Though working with the folk at PythonLabs is one of the most fulfilling aspects of his job and though he thinks it's important that Zope is developed openly, Everitt is constantly reassessing Open Source's appropriate role in the business arena.

"I've already seen Open Source go from our leading kind of brand tag to being a secondary one for us. Open Source for us really is a means to an end and not the end itself. It could happen that for the mainstream market Open Source recedes even further and just becomes an operations issue -- what's the best way to organize a development force and a community."

If he's willing to downgrade the role of Open Source then why is it so important in the first place?

"There are a number of benefits [to Open Source] that I don't think are being portrayed well enough to the mainstream. One of the biggest ones is for businesses, for customers to have control over what happens to them. The entire model of the technology adoption lifestyle has been to establish a proprietary lock in, through pretty well specified techniques, get the mainstream market to use your stuff and then to make sure that they don't have any option but to use your stuff.

Great from the vendor's perspective," he laughs, "but not that great from the customer's perspective. And we're not doing a good enough job educating the market on why they should care about that and how Open Source is different. It's done in a kind of tangential way of bashing mainstream vendors rather than promoting a valid agenda."

The end to which Open Source could be a primary means is "a successful global way for information technology to operate. A better buying proposition for customers, a better selling proposition for vendors and an acceleration in innovation."

Sounds great, so how does he plan on making that happen?

"To me, about the biggest thing that is a bridge to the mainstream is what IBM is doing, a very visible ad campaign and staking a lot on Linux. In particular, trying to build out what is called the whole project, beyond the software, the services, and the field sales force and all that stuff."

It is hard to divert him from the business side of things. Not because he is not forthcoming, but because that's where his mind is these days and it's working overtime. Besides the sacred Saturday mornings that he goes swimming with his daughter, he'd like to have a free moment to mow the lawn but every time he does mow the grass, he finds himself thinking about Mozilla. He has no idea why and his speaking schedule doesn't afford him enough time on the grass to find out.

He says that despite the internships spent working on databases and the computer jobs that complemented his college years, he never thought programming would be his career. He says he's actually not much of a programmer, but he thinks like one and when I watch him give a presentation to a group gathered by the LAX LUG, there's no doubt he can communicate effectively with a room full of career geeks.

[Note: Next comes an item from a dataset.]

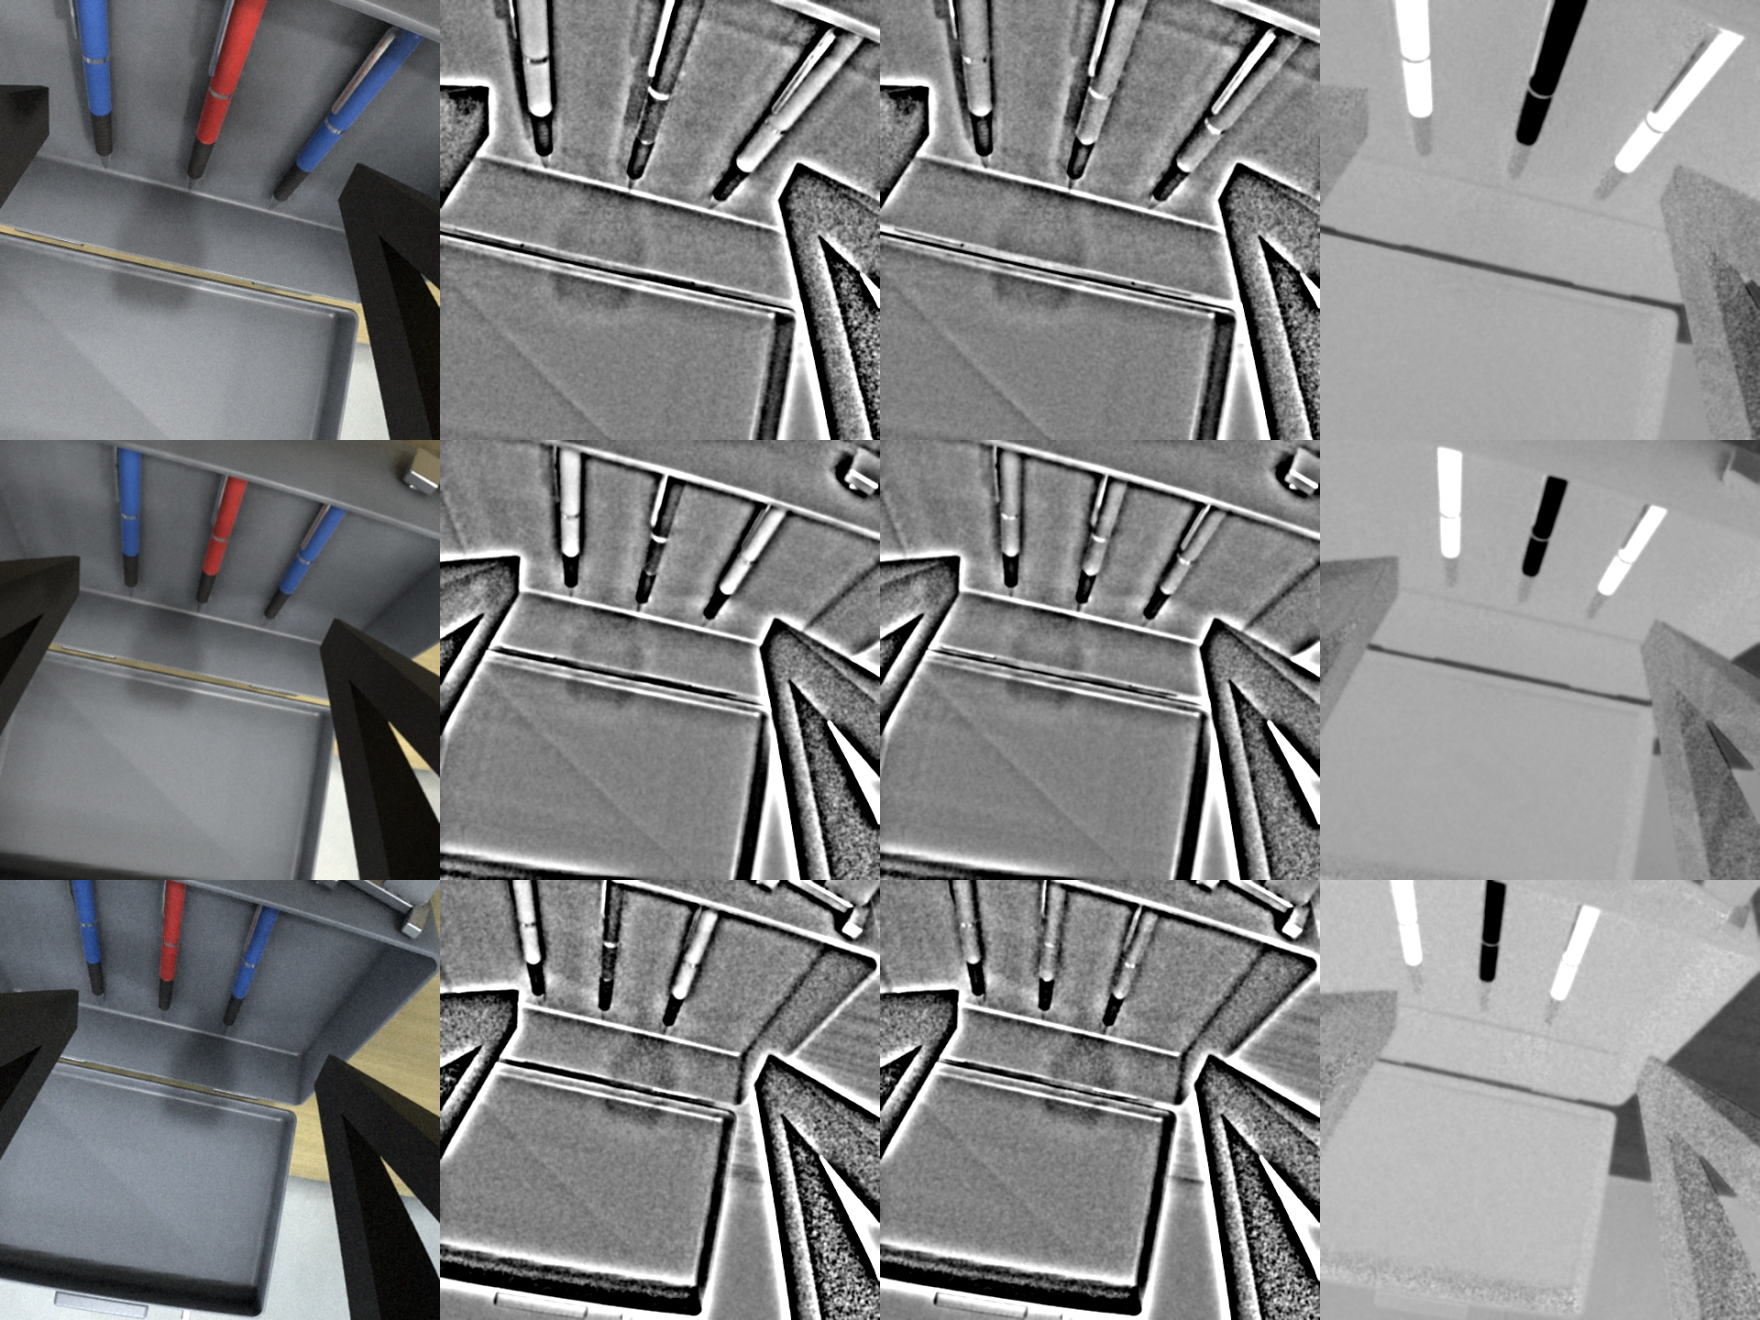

But unlike the traditional geek MO, "I really love getting up in front of audiences and trying to provoke some of their thinking about business models and about where we are really trying to go, and so the evangelism is very fun and rewarding and all part of really trying to make a difference."

His focus is not as finite as that of the great programmers, rather it is broader in scale, grandiose. He doesn't want to be brilliant, he says, he wants to be effective. But considering that his motivation is to change the world, by "coming up with something that is unique and meaningful and strikes a chord in a large group of people," I think what he really means to say is that he wants to be brilliantly effective.

About Paul Everitt

Born: Panama City, Fla.

University: University of Florida.

Favorite book: Anything on Theodore Roosevelt.

Shining moment: "I started www.navy.mil way back in '93 or '92. It was the first publicly available Web server in the Department of Defense. Trying to get that done inside the military was an interesting exercise."

Favorite high-tech toy: "I hate all of them. I hate everything that has to do with computers. It's a love/hate relationship. I break everything I touch. If you want to total your computer so you can get a new one just loan it to me for an hour. It's astonishing."